According to the website for the Department of Social Services, a person on social assistance receives $255 each month for groceries, toiletries, transportation, and other non-rent expenses. I can’t imagine $255 goes very far, especially when it comes to buying fresh fruit and vegetables, and meat, let alone non-food essentials like toilet paper and feminine hygiene products.
Not everyone relies on social assistance, however, and Dowe said Cumberland County has a huge number of people who are working poor.
“Often, they’re working three or four jobs because they’re working a few hours here, a few hours there,” Dowe said. “We have a lot of retail and fast food jobs, and the minimum wage has gone up, but if people are not in a full-time jobs, their hours are spread out and they don’t have benefits.”
The greatest victims of poverty, though, are those who truly have no choice: children.

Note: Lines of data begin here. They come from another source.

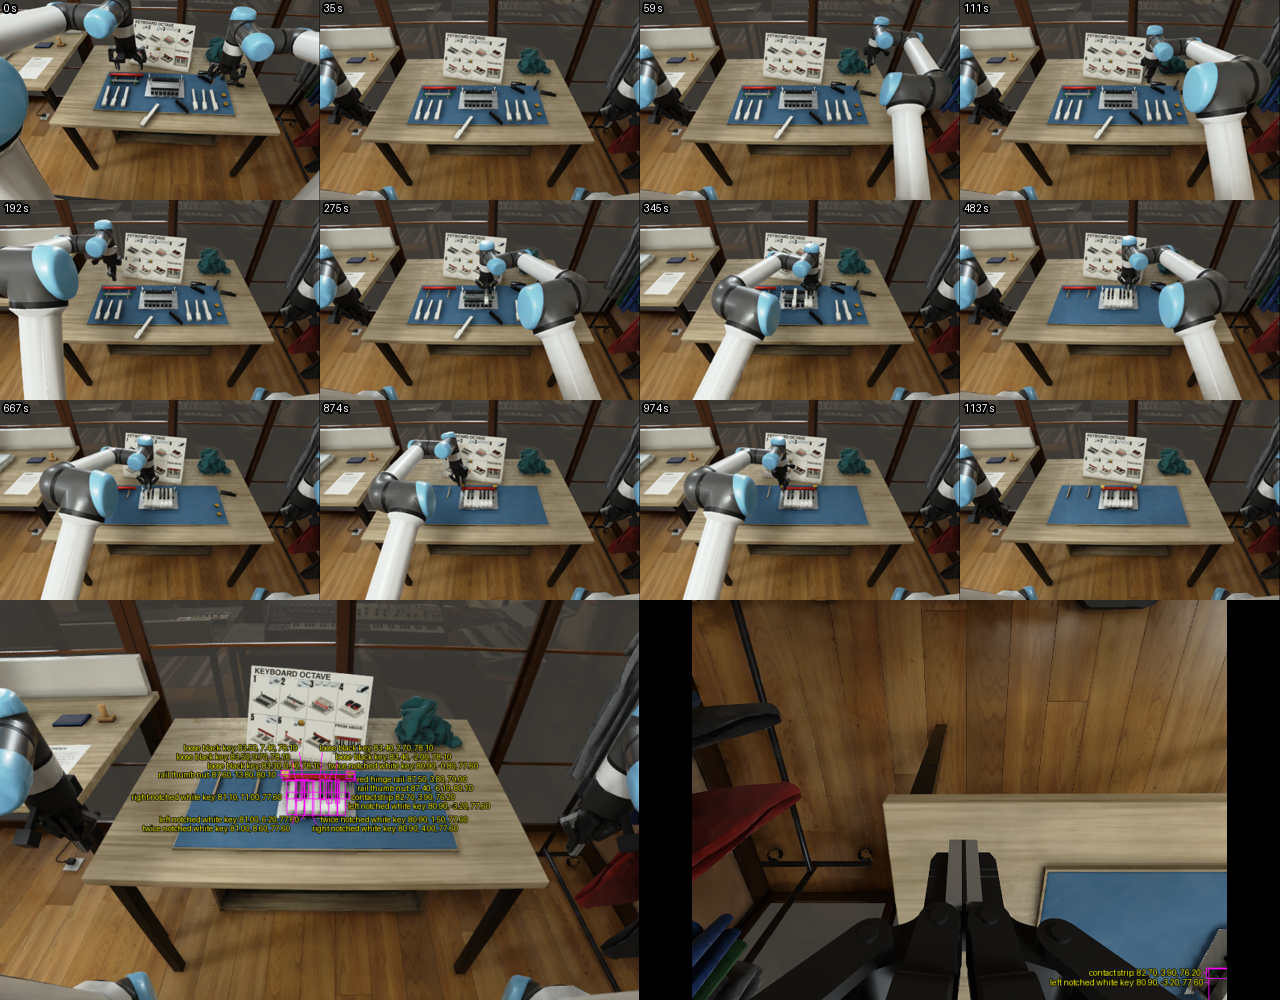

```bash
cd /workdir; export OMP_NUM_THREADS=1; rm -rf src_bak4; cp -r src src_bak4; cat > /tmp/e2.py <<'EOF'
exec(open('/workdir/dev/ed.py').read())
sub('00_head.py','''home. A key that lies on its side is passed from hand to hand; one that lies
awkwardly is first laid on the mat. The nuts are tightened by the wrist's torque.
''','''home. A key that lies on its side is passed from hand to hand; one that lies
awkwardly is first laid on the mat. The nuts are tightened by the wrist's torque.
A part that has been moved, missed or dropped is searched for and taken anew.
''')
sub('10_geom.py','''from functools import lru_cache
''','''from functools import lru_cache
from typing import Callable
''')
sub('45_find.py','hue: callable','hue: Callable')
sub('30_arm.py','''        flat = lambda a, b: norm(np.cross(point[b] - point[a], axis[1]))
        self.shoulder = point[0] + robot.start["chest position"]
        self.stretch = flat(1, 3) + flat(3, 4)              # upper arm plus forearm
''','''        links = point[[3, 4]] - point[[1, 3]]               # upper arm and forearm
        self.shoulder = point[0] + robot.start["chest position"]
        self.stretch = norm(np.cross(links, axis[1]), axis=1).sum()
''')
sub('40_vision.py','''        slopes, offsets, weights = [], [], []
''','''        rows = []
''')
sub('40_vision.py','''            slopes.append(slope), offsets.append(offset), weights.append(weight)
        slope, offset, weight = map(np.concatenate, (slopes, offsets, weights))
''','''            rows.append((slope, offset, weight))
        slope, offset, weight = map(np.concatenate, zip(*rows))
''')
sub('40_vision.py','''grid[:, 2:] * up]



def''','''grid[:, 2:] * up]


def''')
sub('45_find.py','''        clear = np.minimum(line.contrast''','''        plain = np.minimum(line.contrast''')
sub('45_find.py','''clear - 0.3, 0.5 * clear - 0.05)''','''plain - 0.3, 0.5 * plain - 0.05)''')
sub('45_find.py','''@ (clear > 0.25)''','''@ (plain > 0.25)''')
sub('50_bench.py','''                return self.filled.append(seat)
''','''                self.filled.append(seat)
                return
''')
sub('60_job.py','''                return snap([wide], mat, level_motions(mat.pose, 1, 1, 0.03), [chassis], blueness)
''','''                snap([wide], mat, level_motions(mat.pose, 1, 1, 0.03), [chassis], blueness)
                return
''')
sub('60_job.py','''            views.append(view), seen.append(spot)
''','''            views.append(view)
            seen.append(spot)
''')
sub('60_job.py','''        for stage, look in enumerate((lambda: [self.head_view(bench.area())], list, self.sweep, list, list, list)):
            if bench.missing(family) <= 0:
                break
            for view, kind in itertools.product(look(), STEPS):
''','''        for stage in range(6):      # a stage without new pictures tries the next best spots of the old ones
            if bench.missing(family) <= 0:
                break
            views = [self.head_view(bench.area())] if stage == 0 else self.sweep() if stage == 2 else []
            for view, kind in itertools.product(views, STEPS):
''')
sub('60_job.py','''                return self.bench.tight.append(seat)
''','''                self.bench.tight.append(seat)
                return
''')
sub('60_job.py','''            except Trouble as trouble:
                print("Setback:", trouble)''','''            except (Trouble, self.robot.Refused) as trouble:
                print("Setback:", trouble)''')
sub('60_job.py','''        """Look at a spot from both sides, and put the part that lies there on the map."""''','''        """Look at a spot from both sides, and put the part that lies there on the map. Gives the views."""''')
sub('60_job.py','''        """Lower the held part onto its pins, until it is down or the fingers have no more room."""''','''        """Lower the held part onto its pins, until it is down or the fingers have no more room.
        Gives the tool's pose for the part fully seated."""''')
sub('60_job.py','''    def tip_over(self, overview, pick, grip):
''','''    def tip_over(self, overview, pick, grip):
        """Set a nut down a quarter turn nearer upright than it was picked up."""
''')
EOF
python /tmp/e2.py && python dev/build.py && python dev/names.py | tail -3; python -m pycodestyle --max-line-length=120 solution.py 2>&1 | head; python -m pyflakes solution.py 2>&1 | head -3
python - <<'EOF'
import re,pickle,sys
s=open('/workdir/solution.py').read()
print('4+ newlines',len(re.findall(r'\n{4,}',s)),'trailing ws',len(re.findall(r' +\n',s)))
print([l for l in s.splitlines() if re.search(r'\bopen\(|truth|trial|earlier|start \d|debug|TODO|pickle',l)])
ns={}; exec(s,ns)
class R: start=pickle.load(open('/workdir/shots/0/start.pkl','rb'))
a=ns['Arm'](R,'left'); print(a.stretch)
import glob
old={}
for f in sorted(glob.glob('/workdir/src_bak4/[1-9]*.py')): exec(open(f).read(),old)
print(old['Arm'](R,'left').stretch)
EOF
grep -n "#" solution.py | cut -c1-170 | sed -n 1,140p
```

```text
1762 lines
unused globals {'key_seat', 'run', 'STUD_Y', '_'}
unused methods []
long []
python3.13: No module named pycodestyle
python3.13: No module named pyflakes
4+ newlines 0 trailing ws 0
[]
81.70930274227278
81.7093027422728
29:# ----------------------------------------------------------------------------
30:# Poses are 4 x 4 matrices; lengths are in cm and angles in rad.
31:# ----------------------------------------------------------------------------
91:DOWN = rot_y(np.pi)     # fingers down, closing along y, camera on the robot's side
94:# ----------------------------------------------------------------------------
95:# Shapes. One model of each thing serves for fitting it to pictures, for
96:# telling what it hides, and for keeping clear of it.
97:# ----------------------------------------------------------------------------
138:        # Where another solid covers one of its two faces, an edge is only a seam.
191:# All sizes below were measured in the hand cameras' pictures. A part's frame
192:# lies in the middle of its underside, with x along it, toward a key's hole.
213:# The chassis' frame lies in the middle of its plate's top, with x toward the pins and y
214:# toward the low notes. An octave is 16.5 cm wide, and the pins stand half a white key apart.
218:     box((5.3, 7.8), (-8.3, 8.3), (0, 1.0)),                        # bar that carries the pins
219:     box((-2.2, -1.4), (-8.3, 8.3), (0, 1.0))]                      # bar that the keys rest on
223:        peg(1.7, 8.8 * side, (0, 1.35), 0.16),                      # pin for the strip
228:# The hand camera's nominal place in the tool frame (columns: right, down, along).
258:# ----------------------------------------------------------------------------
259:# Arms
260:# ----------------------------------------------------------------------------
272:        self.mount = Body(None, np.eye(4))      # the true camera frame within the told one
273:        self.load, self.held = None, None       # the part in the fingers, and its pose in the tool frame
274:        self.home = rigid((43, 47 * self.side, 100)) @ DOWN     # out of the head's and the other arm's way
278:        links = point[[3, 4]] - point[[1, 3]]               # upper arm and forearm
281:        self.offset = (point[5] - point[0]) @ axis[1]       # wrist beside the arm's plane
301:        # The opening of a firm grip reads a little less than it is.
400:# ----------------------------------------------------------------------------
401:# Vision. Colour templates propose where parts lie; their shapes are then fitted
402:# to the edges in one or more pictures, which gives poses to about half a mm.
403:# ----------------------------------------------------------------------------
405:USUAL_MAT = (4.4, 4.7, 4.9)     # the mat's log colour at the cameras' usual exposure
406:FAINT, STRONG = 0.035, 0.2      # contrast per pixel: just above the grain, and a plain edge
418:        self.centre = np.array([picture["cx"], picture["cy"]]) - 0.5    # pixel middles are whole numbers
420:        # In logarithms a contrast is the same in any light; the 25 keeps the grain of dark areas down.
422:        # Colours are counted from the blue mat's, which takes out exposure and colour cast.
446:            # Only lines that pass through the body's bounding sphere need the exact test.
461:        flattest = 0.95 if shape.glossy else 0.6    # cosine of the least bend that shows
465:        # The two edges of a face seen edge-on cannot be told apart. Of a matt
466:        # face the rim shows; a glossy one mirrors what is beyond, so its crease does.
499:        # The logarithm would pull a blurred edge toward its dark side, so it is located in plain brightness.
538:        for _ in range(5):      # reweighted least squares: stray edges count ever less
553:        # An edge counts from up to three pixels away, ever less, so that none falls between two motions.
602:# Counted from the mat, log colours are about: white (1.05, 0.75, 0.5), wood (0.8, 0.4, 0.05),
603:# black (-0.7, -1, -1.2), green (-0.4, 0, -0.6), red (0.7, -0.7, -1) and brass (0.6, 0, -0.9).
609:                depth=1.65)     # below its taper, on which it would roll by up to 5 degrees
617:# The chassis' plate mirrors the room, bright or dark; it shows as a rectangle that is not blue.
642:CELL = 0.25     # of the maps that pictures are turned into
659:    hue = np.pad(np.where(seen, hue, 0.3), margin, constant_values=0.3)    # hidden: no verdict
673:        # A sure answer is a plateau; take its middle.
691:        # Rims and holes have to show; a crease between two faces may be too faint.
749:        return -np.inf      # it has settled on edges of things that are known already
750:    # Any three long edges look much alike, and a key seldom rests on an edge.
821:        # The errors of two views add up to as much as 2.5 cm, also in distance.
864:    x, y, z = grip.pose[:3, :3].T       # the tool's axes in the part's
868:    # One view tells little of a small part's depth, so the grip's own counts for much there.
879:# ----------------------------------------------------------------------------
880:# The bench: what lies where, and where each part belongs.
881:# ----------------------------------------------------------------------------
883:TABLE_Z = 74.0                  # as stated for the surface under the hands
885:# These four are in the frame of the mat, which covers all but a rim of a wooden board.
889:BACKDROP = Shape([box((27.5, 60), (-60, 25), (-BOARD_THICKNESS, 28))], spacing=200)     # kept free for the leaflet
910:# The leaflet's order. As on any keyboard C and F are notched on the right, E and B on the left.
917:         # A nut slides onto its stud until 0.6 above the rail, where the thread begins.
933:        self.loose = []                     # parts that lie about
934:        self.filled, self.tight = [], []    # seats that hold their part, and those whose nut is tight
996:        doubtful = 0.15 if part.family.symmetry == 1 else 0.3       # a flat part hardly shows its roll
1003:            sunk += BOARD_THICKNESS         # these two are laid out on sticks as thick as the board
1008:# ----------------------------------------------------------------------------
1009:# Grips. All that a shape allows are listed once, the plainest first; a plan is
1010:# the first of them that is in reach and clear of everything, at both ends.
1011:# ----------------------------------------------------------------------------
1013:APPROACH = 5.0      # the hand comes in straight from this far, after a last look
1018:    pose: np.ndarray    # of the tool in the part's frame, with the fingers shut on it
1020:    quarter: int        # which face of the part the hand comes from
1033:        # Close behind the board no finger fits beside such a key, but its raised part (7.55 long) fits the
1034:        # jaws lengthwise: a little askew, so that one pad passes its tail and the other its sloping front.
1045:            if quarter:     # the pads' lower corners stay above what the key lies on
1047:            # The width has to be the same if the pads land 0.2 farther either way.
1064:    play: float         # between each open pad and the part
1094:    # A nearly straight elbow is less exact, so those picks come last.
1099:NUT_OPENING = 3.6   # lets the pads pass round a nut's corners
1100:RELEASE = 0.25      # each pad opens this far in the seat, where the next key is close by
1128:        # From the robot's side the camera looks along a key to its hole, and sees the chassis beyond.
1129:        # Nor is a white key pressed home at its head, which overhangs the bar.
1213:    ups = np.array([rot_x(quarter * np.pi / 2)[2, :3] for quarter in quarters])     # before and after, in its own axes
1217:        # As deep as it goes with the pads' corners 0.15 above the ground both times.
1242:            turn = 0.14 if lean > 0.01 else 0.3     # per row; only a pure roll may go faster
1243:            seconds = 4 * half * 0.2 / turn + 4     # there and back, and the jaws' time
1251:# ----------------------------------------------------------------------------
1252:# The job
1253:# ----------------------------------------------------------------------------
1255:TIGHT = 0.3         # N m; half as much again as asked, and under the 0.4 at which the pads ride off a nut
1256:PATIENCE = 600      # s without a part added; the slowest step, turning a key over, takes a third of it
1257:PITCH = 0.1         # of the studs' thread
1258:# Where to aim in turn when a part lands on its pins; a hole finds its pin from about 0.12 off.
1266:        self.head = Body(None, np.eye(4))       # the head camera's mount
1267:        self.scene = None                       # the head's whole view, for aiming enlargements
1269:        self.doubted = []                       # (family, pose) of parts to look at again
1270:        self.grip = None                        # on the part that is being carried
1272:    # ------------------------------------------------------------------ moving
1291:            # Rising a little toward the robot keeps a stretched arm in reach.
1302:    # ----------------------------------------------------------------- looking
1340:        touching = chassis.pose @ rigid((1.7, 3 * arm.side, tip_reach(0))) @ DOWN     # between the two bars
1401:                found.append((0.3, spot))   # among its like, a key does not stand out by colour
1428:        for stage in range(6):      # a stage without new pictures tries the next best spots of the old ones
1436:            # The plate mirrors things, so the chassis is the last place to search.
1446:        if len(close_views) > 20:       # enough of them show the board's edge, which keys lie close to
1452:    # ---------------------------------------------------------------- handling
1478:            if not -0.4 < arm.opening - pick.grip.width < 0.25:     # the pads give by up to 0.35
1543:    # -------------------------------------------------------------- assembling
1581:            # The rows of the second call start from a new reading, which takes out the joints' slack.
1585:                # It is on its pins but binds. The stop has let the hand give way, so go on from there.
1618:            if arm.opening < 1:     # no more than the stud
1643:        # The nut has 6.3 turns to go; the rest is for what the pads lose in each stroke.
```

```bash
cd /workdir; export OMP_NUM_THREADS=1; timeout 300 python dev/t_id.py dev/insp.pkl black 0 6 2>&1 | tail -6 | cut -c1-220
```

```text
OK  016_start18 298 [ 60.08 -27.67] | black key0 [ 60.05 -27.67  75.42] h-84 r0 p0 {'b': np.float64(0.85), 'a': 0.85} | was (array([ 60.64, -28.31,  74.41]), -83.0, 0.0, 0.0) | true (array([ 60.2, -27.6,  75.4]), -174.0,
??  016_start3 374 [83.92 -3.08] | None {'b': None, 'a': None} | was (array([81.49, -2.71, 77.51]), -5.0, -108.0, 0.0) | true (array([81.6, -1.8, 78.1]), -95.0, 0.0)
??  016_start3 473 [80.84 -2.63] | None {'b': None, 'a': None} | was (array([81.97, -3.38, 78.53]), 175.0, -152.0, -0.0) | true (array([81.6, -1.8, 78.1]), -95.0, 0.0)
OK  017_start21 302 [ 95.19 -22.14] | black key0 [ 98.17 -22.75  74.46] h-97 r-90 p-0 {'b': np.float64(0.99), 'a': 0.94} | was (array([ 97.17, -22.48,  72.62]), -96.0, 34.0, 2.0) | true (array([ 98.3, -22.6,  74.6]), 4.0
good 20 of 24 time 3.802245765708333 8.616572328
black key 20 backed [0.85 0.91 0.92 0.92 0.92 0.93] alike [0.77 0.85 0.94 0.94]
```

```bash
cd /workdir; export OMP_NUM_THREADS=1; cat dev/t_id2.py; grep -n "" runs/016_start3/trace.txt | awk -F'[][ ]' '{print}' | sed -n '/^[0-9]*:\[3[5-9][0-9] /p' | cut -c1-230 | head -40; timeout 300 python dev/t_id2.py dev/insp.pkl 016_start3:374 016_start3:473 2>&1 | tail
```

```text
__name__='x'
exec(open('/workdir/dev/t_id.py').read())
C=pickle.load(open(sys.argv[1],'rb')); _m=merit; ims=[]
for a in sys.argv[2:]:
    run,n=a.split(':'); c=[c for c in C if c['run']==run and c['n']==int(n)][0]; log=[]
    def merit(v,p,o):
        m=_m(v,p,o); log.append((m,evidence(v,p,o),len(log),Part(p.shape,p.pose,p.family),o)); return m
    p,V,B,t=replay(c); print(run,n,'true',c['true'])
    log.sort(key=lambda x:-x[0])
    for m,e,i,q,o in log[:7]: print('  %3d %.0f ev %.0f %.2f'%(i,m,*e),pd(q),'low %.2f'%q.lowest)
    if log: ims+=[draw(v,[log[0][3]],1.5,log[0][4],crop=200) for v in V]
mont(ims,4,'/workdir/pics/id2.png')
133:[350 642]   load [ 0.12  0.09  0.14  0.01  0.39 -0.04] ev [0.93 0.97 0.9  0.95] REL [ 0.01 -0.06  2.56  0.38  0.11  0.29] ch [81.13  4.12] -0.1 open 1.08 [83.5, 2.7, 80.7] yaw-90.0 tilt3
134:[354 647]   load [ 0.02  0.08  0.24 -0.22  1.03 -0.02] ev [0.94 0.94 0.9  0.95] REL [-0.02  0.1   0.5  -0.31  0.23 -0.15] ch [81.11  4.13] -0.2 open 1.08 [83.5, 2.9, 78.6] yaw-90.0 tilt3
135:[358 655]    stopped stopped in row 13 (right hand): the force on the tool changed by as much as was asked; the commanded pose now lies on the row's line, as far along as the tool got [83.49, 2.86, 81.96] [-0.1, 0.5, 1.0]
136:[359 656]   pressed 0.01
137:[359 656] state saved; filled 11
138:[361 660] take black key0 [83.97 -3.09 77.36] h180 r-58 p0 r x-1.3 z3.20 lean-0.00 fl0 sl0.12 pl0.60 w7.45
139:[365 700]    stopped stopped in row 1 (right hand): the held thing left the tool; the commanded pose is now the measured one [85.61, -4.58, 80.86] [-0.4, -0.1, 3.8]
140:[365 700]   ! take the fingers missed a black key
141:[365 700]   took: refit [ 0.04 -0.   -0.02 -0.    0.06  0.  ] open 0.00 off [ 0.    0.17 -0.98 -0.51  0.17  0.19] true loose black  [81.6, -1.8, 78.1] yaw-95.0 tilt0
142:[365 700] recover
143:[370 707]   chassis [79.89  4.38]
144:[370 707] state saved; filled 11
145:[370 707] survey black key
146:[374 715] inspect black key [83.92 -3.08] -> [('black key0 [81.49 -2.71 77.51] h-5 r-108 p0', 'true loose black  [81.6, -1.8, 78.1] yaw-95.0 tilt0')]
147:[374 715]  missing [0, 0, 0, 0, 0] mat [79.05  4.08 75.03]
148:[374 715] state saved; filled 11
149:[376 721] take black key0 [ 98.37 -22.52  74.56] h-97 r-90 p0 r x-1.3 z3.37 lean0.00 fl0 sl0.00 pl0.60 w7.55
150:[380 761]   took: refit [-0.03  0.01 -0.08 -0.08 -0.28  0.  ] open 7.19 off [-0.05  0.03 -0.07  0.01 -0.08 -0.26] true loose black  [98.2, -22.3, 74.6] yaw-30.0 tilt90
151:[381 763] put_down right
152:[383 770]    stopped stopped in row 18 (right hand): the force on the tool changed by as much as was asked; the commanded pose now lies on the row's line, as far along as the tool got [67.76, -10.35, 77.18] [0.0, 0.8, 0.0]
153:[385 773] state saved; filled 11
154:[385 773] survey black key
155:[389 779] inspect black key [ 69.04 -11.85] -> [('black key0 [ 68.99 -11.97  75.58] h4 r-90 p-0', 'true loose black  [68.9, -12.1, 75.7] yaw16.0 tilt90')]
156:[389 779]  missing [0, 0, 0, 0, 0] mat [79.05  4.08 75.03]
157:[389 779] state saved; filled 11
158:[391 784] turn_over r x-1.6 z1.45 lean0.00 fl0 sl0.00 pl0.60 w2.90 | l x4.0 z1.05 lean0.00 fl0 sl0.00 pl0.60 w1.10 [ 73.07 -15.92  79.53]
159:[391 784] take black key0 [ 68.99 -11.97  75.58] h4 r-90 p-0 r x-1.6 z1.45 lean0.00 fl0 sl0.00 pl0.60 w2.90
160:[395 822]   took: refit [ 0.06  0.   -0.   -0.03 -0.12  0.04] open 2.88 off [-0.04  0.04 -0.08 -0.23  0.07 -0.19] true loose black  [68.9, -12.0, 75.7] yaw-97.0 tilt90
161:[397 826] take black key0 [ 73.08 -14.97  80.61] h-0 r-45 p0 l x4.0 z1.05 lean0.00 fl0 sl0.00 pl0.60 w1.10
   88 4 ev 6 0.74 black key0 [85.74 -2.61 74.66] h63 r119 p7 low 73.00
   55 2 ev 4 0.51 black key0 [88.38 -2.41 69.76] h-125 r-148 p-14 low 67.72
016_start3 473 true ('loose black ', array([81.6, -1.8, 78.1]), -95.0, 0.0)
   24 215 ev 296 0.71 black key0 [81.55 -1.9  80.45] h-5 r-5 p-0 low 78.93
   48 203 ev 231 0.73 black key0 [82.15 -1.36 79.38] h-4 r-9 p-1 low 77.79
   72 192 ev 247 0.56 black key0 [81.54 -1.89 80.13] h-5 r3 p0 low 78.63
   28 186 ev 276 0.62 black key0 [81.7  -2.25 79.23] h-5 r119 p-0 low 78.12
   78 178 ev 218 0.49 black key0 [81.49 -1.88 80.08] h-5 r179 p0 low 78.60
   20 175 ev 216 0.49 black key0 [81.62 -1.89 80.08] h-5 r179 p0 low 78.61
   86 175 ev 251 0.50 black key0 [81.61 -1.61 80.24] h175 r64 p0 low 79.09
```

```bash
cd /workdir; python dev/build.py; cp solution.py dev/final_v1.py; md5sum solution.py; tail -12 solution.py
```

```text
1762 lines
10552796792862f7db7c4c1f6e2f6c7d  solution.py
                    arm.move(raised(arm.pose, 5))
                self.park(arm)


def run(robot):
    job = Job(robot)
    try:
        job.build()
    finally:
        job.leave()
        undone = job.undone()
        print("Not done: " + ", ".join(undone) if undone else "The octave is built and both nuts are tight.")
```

When I asked the Executive Director of Maggie’s Place Family Resource Centre in Amherst, what poverty looks like, Carolyn D’Entremont said, “Hopelessness.”
And education is the key.
“If they’ve grown up in this, if they haven’t finished their education then it becomes that unrelenting cycle,” she said. “Some folks are so down, they don’t see a way up. That’s where the hopelessness comes from.”
D’Entremont, too, mentioned judgement.
“People are pretty generous in the community but you do hear the judgmental stuff,” she said. “It doesn’t matter what system you set up, there’s always going to be someone who is going to take advantage of it and you just have to go in accepting that. For the handful who are taking advantage of this, I’m helping ninety others. I’m okay with that.”